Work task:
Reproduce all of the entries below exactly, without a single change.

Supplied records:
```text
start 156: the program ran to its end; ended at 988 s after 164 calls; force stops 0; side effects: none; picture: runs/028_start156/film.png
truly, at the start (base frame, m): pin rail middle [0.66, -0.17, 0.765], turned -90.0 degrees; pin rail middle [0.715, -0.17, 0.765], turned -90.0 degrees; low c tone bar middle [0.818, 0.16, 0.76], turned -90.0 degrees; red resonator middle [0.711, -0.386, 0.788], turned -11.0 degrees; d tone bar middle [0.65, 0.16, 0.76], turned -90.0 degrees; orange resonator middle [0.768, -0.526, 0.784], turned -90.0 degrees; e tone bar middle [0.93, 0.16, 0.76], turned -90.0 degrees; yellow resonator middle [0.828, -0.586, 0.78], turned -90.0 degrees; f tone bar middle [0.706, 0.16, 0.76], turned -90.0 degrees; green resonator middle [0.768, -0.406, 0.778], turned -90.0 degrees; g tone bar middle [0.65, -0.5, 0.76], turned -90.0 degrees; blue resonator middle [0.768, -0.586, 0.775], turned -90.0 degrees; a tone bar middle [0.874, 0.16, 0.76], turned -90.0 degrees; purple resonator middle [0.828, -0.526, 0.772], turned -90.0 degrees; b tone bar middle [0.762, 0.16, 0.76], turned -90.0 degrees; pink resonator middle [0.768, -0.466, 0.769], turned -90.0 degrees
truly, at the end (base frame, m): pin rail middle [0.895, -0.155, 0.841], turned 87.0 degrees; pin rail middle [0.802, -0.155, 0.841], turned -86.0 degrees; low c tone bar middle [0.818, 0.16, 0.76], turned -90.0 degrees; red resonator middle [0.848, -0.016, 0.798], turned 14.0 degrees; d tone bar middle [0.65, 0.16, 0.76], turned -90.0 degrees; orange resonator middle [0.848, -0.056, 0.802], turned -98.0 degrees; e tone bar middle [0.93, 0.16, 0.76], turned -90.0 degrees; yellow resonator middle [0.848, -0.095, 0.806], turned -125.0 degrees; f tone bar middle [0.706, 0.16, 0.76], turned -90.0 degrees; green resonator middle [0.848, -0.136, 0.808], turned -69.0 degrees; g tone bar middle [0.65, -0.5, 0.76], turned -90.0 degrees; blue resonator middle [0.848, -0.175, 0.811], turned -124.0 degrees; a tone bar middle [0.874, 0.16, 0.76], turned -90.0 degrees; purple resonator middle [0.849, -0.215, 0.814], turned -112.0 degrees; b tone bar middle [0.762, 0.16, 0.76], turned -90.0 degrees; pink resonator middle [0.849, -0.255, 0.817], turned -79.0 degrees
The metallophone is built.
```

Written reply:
```text
start 156: the program ran to its end; ended at 988 s after 164 calls; force stops 0; side effects: none; picture: runs/028_start156/film.png
truly, at the start (base frame, m): pin rail middle [0.66, -0.17, 0.765], turned -90.0 degrees; pin rail middle [0.715, -0.17, 0.765], turned -90.0 degrees; low c tone bar middle [0.818, 0.16, 0.76], turned -90.0 degrees; red resonator middle [0.711, -0.386, 0.788], turned -11.0 degrees; d tone bar middle [0.65, 0.16, 0.76], turned -90.0 degrees; orange resonator middle [0.768, -0.526, 0.784], turned -90.0 degrees; e tone bar middle [0.93, 0.16, 0.76], turned -90.0 degrees; yellow resonator middle [0.828, -0.586, 0.78], turned -90.0 degrees; f tone bar middle [0.706, 0.16, 0.76], turned -90.0 degrees; green resonator middle [0.768, -0.406, 0.778], turned -90.0 degrees; g tone bar middle [0.65, -0.5, 0.76], turned -90.0 degrees; blue resonator middle [0.768, -0.586, 0.775], turned -90.0 degrees; a tone bar middle [0.874, 0.16, 0.76], turned -90.0 degrees; purple resonator middle [0.828, -0.526, 0.772], turned -90.0 degrees; b tone bar middle [0.762, 0.16, 0.76], turned -90.0 degrees; pink resonator middle [0.768, -0.466, 0.769], turned -90.0 degrees
truly, at the end (base frame, m): pin rail middle [0.895, -0.155, 0.841], turned 87.0 degrees; pin rail middle [0.802, -0.155, 0.841], turned -86.0 degrees; low c tone bar middle [0.818, 0.16, 0.76], turned -90.0 degrees; red resonator middle [0.848, -0.016, 0.798], turned 14.0 degrees; d tone bar middle [0.65, 0.16, 0.76], turned -90.0 degrees; orange resonator middle [0.848, -0.056, 0.802], turned -98.0 degrees; e tone bar middle [0.93, 0.16, 0.76], turned -90.0 degrees; yellow resonator middle [0.848, -0.095, 0.806], turned -125.0 degrees; f tone bar middle [0.706, 0.16, 0.76], turned -90.0 degrees; green resonator middle [0.848, -0.136, 0.808], turned -69.0 degrees; g tone bar middle [0.65, -0.5, 0.76], turned -90.0 degrees; blue resonator middle [0.848, -0.175, 0.811], turned -124.0 degrees; a tone bar middle [0.874, 0.16, 0.76], turned -90.0 degrees; purple resonator middle [0.849, -0.215, 0.814], turned -112.0 degrees; b tone bar middle [0.762, 0.16, 0.76], turned -90.0 degrees; pink resonator middle [0.849, -0.255, 0.817], turned -79.0 degrees
The metallophone is built.
```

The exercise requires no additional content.